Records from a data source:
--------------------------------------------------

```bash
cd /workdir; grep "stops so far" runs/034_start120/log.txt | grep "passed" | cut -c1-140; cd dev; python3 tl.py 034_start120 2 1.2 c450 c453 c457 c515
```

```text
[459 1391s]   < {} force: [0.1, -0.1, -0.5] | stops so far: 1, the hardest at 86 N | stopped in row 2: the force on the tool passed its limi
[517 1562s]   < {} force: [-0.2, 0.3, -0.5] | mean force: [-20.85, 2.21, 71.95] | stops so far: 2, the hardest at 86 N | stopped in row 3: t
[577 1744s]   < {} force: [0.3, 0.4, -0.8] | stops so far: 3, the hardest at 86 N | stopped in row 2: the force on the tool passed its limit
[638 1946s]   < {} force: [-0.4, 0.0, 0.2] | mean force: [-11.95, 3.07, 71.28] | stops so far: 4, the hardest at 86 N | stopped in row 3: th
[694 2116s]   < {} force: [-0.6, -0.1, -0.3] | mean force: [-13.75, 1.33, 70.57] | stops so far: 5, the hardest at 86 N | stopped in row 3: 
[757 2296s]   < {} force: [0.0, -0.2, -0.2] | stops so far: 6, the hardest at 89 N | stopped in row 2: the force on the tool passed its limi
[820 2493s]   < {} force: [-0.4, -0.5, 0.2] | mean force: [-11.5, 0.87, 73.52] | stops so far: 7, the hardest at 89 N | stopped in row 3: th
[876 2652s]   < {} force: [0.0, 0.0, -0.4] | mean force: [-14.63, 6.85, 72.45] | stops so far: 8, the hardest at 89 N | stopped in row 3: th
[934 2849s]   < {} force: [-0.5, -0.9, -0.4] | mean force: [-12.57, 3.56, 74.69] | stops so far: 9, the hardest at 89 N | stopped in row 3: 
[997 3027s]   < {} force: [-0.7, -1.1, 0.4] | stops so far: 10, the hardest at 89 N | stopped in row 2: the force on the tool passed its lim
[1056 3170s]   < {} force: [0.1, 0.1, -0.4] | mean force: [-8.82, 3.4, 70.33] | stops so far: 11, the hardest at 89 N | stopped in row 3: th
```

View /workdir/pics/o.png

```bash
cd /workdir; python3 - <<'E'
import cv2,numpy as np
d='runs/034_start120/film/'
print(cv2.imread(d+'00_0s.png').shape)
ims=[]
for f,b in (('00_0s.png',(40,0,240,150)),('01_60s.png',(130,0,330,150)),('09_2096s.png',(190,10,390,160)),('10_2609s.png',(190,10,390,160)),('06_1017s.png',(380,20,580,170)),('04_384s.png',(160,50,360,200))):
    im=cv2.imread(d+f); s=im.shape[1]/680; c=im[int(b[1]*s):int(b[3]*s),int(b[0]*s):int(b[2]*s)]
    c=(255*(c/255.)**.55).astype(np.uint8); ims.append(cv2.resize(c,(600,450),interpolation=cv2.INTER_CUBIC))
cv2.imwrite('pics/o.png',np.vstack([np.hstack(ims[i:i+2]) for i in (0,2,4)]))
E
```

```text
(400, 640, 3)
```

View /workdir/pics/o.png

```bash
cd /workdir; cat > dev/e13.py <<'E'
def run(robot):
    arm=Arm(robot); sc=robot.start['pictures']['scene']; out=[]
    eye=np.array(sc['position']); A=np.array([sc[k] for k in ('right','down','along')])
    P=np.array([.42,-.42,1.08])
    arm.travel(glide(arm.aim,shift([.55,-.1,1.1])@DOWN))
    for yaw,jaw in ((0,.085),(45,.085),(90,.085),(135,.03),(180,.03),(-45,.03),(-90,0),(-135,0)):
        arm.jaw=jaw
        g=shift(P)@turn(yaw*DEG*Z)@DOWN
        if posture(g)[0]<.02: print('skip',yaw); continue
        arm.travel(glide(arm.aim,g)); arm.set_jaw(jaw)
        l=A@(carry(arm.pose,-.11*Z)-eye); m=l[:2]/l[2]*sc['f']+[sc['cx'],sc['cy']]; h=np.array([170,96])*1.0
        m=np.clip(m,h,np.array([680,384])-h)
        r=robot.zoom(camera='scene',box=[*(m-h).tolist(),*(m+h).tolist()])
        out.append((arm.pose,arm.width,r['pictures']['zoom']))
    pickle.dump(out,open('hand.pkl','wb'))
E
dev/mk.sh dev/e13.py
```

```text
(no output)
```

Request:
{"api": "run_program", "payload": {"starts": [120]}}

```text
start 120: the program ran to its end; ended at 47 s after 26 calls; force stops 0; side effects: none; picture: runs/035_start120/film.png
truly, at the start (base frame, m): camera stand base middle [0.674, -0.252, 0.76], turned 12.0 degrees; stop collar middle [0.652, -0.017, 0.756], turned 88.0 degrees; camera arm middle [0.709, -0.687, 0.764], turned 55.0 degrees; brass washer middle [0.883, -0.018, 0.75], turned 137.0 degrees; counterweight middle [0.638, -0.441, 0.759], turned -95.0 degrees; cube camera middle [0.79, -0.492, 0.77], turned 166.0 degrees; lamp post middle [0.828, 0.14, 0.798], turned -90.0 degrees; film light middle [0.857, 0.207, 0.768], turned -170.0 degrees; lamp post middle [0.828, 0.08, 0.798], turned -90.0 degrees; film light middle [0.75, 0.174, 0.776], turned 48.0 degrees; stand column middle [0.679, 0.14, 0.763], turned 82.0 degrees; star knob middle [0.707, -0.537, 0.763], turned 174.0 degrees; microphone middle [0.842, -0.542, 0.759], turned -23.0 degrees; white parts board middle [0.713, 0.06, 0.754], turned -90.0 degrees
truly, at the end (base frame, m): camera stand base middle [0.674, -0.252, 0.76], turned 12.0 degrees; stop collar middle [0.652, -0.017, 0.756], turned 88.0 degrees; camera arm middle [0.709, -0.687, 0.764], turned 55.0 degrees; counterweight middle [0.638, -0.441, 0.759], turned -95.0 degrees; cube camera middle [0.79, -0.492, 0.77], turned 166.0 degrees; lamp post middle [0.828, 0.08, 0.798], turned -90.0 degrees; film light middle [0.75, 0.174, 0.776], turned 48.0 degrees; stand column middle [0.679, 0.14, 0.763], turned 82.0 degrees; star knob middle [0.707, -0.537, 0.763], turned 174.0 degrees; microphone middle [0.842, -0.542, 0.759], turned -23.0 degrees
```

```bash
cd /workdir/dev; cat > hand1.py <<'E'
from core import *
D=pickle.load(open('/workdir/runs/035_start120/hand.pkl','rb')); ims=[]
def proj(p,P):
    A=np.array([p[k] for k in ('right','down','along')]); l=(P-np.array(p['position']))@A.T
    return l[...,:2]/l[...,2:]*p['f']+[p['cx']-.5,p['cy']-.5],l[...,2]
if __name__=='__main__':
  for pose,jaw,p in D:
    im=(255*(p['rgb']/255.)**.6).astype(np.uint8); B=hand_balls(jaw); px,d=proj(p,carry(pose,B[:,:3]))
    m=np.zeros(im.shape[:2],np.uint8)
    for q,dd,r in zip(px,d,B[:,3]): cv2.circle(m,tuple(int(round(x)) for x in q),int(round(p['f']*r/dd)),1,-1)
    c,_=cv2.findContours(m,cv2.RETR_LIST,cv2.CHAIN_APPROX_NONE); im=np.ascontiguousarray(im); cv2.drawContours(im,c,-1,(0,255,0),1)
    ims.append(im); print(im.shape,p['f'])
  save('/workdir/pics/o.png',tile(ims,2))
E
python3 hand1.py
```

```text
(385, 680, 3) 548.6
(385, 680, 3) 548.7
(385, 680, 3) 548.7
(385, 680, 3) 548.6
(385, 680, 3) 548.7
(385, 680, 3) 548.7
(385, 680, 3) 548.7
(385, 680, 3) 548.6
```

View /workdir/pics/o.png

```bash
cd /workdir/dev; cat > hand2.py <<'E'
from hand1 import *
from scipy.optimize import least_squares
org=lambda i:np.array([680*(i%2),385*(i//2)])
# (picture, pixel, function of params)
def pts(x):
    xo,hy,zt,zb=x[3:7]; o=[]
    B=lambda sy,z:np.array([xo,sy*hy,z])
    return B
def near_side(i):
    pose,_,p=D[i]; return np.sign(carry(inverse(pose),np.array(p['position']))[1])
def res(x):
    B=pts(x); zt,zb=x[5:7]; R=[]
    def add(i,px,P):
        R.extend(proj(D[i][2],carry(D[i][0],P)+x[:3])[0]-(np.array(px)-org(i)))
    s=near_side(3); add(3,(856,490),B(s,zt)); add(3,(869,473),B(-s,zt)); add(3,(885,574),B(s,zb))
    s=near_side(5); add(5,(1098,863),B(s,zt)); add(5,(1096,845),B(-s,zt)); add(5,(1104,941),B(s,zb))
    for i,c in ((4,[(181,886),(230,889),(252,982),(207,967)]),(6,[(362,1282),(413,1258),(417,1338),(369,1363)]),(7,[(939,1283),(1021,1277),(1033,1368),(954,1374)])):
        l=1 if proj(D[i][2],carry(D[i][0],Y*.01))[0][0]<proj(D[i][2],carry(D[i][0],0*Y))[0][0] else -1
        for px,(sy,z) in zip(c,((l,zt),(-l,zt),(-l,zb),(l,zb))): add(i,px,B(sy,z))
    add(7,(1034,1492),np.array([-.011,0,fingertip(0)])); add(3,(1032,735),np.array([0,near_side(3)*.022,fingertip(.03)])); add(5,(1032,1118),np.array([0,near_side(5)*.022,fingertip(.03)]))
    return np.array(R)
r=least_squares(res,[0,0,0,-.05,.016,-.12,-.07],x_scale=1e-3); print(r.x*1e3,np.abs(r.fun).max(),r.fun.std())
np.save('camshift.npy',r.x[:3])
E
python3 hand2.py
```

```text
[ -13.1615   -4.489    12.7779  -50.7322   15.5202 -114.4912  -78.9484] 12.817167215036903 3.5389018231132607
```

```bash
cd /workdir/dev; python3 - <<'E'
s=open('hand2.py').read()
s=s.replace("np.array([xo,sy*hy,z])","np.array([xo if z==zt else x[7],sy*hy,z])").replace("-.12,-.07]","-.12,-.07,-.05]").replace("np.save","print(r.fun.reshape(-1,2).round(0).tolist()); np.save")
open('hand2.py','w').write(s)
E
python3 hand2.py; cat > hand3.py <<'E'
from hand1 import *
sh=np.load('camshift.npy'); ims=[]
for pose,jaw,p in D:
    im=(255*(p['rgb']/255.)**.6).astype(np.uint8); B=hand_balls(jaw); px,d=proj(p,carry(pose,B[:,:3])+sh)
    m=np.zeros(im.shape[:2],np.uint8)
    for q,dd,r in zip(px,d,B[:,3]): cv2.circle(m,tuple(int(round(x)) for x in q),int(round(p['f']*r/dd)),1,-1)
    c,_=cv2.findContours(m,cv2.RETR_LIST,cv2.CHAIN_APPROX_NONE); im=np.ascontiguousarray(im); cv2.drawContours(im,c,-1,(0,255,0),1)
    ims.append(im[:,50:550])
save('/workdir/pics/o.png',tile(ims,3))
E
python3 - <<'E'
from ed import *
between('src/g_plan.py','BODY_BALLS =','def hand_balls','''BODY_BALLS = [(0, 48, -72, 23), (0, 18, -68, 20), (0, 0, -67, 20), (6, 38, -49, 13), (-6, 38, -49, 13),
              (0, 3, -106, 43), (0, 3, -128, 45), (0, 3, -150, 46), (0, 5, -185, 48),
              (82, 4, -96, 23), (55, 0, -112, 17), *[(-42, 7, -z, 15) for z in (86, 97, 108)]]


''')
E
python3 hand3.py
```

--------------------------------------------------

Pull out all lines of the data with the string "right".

    eye=np.array(sc['position']); A=np.array([sc[k] for k in ('right','down','along')])
    A=np.array([p[k] for k in ('right','down','along')]); l=(P-np.array(p['position']))@A.T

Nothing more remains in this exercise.